Originally Posted by
Jagboi
I wonder if WestJet and to a lesser extent AC will be affected by lower oil prices in a negative way? Lots of people make their living from oil in the west and if the price drops too far there will be a slowdown in the western province's economy and a lot less discretionary income to be spent on travel.
Since most growth in travel on AC and WestJet over the past decade has been leisure/discretionary (if you want proof of this, just look at the rapidly shrinking J cabins and the relentless drive to increase density in Y, in case the clientele that you see in the lounges today vs. "back then", or on the planes isn't enough of a hint!), I'd expect a bursting of the Canadian real estate bubble to have just as enormous of an impact this time around. AC and CP didn't do very well in the early 1990s either, in the wake of the then real estate bubble falling apart.
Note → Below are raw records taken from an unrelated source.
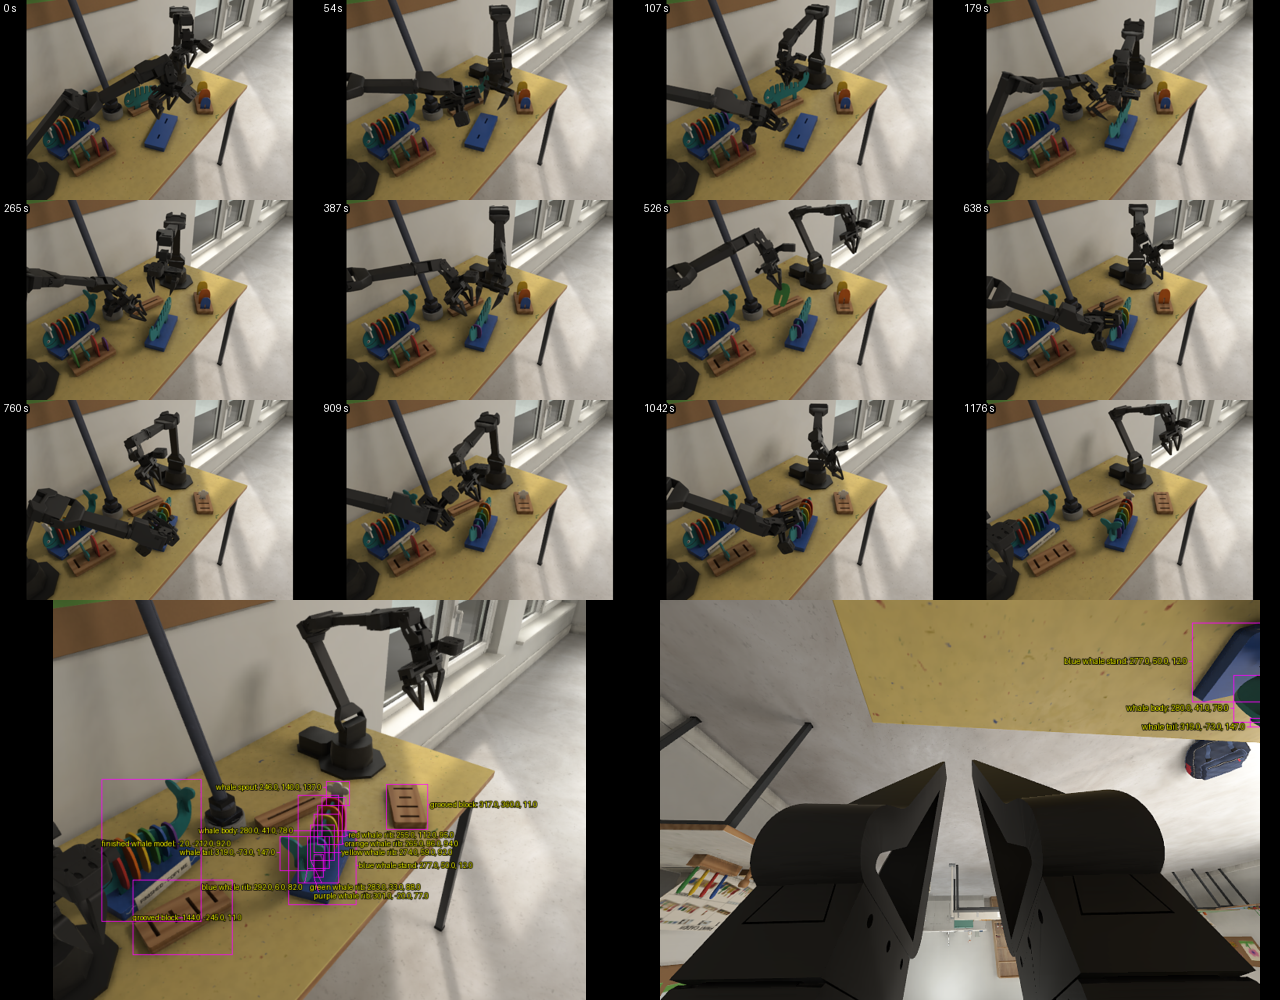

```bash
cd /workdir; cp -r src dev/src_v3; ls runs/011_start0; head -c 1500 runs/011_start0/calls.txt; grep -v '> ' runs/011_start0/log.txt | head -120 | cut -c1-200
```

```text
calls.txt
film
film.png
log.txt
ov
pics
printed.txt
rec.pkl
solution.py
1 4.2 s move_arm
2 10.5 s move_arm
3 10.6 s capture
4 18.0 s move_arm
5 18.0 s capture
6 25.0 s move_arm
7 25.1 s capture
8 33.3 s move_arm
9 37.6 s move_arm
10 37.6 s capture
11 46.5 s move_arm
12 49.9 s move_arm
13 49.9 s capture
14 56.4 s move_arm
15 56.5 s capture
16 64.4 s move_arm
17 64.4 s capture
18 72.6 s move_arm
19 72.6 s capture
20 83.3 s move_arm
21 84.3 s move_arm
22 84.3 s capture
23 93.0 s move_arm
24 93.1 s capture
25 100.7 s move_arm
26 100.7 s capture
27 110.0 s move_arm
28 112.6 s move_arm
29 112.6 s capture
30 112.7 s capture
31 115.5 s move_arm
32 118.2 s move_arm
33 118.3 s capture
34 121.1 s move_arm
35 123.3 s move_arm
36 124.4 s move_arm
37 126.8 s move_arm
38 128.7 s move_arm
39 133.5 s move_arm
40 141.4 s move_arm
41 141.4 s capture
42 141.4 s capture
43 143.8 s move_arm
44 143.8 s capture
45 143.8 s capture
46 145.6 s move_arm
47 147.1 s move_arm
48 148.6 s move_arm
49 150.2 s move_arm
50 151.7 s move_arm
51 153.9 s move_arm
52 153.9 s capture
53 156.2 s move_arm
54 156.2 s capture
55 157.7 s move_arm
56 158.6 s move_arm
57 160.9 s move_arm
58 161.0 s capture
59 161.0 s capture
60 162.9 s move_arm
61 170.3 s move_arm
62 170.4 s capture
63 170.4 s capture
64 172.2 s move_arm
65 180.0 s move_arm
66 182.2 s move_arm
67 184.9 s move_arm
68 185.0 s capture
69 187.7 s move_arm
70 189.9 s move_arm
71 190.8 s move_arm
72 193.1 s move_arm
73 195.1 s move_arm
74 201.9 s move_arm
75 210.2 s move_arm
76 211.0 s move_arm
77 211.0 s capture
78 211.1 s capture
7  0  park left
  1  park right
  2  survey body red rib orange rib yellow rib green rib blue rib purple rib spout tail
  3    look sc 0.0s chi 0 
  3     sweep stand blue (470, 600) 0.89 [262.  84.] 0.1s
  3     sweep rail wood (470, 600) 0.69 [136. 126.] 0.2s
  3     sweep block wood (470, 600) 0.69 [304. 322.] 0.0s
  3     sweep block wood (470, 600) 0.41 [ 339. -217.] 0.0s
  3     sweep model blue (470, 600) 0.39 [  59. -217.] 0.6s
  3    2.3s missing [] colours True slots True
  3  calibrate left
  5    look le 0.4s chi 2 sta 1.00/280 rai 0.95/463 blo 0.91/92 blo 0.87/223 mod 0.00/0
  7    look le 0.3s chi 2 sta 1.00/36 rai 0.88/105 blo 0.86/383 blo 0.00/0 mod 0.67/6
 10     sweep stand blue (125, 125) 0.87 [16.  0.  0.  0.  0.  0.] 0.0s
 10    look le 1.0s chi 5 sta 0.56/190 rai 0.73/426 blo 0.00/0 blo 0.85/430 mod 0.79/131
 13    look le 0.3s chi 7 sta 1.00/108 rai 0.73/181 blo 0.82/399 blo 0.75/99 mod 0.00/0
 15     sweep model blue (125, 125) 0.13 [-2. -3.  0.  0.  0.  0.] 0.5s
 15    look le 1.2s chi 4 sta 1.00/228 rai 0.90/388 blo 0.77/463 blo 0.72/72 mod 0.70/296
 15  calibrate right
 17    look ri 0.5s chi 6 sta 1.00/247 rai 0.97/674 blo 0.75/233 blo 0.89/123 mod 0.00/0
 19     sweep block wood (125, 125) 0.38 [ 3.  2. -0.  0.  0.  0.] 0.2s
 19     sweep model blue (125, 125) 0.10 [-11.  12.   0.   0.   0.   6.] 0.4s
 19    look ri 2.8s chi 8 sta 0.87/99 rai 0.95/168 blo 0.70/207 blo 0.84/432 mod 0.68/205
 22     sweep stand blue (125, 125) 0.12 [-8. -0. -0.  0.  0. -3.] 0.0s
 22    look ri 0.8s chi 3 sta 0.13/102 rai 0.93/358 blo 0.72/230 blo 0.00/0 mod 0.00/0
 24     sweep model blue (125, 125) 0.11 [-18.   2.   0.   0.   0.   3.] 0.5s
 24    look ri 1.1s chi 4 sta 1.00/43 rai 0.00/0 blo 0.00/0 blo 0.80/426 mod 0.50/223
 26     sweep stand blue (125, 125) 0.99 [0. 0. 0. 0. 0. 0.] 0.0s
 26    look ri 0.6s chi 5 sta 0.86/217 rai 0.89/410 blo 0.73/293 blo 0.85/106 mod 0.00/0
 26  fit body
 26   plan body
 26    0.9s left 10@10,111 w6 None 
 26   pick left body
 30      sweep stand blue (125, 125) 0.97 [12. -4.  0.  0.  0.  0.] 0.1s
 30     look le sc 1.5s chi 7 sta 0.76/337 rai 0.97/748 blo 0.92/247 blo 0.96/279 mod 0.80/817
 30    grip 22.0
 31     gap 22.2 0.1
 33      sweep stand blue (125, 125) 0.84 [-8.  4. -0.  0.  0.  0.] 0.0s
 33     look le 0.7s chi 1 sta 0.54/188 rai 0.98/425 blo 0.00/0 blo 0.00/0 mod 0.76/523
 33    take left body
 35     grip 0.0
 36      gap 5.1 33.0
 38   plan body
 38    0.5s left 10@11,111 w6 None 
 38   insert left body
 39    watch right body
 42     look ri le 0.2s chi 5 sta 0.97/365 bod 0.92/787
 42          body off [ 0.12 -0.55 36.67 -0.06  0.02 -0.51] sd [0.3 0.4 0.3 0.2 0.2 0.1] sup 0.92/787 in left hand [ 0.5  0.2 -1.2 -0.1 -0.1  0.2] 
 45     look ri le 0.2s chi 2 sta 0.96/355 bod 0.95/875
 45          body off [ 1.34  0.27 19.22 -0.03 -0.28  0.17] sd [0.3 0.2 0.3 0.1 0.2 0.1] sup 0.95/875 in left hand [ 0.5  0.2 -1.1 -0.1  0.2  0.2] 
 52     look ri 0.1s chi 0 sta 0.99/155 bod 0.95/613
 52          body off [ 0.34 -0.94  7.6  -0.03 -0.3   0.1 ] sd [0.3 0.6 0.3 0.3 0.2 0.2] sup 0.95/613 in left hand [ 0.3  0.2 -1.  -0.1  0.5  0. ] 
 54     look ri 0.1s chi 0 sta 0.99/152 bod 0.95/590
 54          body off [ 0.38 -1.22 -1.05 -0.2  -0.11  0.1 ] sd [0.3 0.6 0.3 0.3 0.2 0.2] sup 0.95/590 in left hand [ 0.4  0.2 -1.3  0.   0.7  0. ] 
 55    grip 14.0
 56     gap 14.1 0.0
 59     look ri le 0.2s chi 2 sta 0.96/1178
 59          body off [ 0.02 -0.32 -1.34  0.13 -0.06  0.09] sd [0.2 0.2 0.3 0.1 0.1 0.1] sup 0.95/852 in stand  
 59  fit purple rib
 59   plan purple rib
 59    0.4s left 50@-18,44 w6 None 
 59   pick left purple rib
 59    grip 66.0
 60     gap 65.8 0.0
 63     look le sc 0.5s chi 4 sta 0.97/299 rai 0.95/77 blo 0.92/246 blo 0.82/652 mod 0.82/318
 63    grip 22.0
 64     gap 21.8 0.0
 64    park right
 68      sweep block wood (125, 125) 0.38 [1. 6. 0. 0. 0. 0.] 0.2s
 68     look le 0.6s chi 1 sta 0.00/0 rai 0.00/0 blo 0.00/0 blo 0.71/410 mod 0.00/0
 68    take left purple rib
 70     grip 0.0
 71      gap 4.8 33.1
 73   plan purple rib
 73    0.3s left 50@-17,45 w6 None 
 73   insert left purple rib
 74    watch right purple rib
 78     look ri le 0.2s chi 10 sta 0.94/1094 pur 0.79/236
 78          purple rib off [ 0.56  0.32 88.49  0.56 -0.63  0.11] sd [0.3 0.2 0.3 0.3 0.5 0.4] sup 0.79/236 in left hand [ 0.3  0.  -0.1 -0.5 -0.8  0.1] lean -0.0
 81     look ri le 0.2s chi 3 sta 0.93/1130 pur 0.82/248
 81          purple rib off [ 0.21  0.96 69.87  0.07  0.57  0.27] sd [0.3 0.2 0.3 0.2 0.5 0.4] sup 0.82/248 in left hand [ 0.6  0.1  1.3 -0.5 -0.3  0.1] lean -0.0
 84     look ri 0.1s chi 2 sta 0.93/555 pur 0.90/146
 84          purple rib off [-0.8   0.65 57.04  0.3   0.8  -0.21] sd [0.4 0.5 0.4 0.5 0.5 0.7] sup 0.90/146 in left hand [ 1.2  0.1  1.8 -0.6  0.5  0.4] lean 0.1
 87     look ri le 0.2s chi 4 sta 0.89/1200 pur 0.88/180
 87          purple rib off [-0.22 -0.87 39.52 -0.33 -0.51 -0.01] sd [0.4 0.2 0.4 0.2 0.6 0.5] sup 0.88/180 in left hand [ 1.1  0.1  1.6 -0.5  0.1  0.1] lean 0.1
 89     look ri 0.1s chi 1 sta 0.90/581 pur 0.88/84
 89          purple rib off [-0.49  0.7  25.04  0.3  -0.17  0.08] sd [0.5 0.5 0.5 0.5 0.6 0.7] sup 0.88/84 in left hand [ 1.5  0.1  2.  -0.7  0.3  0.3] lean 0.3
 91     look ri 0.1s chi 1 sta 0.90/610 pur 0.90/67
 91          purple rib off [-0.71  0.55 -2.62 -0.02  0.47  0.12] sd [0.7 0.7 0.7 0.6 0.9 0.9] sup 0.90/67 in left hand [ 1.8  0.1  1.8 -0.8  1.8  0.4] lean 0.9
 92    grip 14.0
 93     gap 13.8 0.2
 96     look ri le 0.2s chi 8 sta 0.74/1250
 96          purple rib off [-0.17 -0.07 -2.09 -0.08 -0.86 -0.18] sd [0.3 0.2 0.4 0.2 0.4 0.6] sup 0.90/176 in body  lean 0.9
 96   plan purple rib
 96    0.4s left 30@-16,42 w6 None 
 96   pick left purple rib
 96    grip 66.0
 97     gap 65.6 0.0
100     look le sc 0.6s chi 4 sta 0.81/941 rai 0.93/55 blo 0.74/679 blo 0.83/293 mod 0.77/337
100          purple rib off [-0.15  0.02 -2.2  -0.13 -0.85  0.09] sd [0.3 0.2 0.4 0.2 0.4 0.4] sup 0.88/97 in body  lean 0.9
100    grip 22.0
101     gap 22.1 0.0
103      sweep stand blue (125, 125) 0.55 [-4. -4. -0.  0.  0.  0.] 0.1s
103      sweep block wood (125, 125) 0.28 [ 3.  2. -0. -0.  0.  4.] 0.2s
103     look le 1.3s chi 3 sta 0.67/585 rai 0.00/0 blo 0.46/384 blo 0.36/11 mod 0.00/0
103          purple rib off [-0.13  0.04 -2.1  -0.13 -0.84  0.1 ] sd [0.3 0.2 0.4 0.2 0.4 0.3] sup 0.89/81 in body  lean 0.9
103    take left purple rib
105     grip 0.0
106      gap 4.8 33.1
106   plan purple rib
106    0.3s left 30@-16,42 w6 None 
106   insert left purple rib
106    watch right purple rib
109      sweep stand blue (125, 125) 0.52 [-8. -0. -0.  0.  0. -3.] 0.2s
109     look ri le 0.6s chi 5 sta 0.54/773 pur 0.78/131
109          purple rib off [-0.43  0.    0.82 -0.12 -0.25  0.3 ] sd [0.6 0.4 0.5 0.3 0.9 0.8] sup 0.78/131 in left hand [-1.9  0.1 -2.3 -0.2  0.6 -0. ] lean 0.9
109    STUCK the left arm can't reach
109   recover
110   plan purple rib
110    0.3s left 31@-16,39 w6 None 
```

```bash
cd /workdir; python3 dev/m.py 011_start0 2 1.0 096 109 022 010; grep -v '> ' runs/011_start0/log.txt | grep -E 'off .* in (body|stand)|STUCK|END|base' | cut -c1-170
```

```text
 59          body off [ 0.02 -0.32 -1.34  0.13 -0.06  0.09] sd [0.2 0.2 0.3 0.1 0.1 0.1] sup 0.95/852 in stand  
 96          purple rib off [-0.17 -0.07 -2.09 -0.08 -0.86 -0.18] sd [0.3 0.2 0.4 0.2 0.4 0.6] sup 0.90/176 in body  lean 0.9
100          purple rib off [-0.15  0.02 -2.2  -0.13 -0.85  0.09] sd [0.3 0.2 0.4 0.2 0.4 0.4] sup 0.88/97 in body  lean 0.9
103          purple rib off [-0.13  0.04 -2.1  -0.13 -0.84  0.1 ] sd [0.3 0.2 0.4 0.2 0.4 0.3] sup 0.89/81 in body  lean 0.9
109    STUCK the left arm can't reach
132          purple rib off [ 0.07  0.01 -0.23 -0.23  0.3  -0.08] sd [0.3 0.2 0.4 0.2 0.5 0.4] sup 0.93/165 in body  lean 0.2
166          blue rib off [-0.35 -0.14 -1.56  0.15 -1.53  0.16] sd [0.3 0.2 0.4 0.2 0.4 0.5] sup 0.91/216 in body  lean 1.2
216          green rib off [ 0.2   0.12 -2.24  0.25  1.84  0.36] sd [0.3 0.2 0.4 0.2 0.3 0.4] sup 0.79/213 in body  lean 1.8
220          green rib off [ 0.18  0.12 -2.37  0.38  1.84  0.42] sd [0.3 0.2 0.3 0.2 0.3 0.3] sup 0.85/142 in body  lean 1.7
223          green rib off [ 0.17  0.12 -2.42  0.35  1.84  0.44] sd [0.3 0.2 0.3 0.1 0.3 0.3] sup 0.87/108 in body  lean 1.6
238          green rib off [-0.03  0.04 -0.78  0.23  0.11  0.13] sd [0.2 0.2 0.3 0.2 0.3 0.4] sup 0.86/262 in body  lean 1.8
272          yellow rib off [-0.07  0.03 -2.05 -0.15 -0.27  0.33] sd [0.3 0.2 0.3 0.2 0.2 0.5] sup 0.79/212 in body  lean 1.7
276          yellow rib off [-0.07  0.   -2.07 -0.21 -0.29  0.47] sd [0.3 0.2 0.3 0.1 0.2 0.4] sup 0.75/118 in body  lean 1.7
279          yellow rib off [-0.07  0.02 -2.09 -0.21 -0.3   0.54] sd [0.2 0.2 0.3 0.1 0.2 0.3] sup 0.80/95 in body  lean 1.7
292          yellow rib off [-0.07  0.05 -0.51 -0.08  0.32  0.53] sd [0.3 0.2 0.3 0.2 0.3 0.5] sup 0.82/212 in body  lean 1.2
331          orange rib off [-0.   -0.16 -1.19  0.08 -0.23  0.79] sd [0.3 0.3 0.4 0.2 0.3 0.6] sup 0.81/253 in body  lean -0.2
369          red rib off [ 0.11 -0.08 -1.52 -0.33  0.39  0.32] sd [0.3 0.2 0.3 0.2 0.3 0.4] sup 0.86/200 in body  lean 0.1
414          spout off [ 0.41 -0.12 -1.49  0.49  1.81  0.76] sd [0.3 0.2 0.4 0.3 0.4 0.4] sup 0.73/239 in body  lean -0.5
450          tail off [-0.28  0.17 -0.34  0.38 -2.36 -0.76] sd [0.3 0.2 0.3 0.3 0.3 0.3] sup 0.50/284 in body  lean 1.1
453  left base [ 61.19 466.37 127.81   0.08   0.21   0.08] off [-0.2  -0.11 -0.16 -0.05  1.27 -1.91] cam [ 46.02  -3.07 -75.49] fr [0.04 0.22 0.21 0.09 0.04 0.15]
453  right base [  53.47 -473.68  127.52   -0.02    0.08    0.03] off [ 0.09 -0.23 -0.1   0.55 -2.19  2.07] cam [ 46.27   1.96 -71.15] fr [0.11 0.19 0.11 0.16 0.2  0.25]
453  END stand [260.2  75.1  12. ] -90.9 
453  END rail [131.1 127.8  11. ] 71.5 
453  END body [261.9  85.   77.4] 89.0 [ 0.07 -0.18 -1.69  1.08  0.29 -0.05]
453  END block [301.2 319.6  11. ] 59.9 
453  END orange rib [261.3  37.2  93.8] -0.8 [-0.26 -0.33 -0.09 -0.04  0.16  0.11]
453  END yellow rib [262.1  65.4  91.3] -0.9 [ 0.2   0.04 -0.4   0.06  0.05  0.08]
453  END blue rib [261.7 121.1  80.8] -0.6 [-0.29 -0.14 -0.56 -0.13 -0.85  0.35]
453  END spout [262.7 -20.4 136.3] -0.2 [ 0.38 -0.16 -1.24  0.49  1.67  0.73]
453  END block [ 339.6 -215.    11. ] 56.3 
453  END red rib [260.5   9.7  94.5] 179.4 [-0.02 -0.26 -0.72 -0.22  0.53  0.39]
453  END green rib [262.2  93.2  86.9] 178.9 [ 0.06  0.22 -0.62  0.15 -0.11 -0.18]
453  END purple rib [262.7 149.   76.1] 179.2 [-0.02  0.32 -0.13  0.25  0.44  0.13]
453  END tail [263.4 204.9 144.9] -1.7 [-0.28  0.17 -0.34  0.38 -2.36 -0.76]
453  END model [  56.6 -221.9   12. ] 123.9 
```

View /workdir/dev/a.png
Both airlines, cumulatively, suffered quite significant over-capacity, and both airlines effectively destroyed themselves trying to deploy that overcapacity.
The good news for FT'ers is that a falling RE market with the associated wealth redistribution arising from such, and the lower energy cost environment may very well end up reversing the trend of decreased reliance on J. The 1990s RE bubble collapse ended up giving way to quite a vibrant business environment and wealth concentration, and that is very positive for those who dream of higher quality and more available offerings "up front". The few business travellers that exist today are notoriously stingy, with most not paying for J, but as the business environment improves, invariably J demand should increase.